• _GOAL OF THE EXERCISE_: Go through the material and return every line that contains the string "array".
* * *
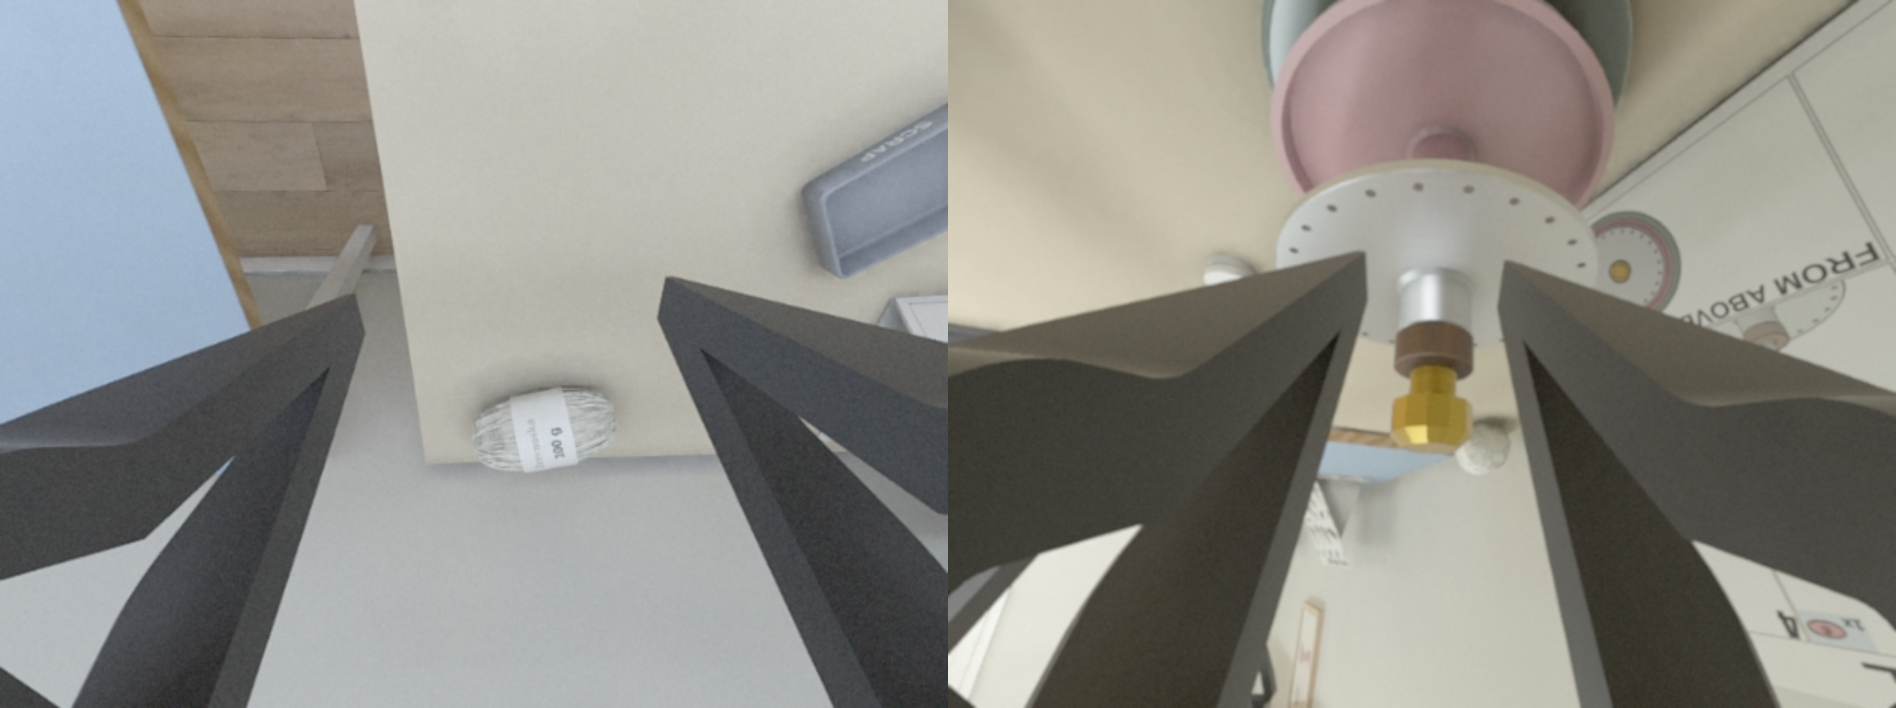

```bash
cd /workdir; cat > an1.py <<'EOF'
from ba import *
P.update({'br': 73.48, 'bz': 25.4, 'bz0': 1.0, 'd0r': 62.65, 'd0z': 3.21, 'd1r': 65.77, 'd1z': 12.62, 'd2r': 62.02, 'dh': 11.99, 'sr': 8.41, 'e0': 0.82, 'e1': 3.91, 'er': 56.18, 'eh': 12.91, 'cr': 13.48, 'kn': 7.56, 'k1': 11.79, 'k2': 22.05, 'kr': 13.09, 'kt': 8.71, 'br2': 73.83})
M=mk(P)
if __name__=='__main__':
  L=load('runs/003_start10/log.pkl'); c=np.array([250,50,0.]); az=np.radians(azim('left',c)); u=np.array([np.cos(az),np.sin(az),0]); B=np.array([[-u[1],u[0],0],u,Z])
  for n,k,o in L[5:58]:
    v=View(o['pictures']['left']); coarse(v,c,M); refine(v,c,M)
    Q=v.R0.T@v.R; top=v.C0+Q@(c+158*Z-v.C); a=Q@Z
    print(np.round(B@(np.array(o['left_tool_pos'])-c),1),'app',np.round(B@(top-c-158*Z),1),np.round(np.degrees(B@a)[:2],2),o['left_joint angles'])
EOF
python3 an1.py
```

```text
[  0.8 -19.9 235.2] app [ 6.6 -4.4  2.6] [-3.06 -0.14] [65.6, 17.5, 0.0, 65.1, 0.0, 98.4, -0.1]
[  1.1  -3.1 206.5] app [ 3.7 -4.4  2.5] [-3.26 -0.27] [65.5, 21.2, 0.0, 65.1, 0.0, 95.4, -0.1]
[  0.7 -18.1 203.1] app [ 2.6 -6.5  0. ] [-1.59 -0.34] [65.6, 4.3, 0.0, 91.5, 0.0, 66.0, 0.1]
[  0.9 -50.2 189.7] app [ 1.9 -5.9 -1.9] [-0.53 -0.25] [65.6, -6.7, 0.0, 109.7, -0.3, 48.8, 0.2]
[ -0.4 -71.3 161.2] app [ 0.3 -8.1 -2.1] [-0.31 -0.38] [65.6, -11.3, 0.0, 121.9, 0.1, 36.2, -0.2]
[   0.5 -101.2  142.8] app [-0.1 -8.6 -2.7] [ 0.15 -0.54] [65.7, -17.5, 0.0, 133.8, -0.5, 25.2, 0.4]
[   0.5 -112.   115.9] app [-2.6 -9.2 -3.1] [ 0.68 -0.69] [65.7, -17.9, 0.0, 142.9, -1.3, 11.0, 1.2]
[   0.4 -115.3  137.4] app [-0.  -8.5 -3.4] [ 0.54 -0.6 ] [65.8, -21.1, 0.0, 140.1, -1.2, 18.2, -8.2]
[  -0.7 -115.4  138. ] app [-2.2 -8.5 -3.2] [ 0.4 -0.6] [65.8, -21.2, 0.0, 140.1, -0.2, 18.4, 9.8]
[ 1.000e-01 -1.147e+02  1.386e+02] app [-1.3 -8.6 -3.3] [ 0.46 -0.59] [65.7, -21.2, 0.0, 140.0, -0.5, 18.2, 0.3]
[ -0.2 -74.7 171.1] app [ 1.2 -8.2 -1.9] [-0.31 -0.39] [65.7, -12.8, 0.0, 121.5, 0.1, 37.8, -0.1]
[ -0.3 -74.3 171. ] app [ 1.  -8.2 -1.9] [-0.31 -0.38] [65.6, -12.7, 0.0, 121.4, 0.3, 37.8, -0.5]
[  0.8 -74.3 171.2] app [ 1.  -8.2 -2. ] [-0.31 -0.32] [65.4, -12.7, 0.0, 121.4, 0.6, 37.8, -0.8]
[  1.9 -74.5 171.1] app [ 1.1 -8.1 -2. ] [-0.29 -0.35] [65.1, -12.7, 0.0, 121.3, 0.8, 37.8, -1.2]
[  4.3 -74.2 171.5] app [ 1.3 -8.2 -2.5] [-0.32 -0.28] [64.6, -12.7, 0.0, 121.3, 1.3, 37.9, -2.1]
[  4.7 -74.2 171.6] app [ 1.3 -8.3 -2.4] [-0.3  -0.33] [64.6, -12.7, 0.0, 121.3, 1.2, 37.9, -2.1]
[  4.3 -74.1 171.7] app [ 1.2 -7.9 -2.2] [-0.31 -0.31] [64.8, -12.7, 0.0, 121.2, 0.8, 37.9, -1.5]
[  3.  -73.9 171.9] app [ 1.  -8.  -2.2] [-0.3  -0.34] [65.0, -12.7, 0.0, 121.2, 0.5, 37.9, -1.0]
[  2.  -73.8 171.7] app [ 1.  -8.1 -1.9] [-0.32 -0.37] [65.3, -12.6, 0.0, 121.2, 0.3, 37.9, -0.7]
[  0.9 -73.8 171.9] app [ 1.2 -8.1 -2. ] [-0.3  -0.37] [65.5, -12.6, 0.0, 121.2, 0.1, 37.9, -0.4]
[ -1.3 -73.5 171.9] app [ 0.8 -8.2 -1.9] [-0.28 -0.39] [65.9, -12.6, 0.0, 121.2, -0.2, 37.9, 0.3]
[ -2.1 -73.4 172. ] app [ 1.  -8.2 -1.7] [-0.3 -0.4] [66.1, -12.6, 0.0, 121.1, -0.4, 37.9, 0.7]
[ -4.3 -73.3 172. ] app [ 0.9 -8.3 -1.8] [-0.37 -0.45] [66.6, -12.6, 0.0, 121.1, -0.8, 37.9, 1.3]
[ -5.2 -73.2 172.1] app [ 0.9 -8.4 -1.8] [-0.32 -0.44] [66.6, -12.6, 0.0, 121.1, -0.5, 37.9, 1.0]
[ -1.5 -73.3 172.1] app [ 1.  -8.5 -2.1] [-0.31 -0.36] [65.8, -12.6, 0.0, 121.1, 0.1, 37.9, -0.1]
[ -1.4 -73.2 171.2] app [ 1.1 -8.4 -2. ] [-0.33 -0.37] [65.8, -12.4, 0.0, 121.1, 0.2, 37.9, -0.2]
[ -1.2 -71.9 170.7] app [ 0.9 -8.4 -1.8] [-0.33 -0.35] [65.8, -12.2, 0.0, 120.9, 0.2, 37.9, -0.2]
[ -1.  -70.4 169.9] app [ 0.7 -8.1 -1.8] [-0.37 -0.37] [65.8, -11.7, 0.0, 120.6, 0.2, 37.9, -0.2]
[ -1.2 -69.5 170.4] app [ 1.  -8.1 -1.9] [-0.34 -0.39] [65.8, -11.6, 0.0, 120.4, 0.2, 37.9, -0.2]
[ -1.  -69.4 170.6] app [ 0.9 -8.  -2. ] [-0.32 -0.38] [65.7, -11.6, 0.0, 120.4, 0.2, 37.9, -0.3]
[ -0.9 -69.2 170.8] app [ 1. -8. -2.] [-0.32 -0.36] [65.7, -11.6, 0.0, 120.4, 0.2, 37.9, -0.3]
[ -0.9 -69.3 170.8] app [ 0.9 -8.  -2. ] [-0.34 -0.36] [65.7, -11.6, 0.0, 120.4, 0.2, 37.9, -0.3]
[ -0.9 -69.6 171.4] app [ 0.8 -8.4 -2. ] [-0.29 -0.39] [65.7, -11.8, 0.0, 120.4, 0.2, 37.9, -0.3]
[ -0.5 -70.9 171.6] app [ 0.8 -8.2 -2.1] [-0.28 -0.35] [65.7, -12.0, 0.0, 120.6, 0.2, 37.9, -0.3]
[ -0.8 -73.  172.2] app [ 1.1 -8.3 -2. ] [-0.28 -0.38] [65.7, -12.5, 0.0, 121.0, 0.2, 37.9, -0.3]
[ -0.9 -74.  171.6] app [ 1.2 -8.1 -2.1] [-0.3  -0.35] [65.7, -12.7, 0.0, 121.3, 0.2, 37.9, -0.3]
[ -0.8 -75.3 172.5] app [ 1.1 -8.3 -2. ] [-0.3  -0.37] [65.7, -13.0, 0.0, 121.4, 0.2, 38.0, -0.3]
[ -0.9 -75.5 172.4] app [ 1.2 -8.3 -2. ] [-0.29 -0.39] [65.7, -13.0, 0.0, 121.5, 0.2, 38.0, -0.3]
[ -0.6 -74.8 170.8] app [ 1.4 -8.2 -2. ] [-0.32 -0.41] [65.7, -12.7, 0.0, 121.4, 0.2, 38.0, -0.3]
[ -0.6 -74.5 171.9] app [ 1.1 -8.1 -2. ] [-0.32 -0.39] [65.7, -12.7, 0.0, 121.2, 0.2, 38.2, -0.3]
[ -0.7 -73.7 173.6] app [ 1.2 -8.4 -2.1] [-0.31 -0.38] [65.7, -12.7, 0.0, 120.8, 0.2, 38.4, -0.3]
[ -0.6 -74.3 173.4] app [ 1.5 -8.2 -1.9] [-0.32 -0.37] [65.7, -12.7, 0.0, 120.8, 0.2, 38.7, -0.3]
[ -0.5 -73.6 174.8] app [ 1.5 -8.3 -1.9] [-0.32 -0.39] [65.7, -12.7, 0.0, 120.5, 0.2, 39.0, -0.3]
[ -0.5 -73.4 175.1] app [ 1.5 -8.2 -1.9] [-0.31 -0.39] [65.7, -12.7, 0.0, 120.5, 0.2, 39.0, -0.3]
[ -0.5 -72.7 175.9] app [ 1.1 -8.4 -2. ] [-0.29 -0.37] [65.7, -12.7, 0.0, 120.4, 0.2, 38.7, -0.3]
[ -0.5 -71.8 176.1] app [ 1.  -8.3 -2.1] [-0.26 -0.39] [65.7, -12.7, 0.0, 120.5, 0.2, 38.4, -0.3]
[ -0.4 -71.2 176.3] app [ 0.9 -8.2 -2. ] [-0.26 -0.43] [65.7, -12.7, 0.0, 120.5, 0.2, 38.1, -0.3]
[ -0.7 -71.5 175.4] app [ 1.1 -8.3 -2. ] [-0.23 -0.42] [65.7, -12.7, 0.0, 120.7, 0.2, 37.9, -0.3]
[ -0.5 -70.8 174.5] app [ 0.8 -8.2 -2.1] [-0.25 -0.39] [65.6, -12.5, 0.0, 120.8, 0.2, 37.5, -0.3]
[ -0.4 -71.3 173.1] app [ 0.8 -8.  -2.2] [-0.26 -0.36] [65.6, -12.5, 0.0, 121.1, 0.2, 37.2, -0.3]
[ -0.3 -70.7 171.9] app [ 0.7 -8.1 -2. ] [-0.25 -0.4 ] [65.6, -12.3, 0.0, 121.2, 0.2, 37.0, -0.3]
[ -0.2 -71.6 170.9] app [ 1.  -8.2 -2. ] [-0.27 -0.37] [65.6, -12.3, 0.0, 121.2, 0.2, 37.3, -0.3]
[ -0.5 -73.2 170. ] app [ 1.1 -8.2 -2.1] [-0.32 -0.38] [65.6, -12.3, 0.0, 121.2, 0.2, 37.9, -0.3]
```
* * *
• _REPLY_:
  L=load('runs/003_start10/log.pkl'); c=np.array([250,50,0.]); az=np.radians(azim('left',c)); u=np.array([np.cos(az),np.sin(az),0]); B=np.array([[-u[1],u[0],0],u,Z])
    print(np.round(B@(np.array(o['left_tool_pos'])-c),1),'app',np.round(B@(top-c-158*Z),1),np.round(np.degrees(B@a)[:2],2),o['left_joint angles'])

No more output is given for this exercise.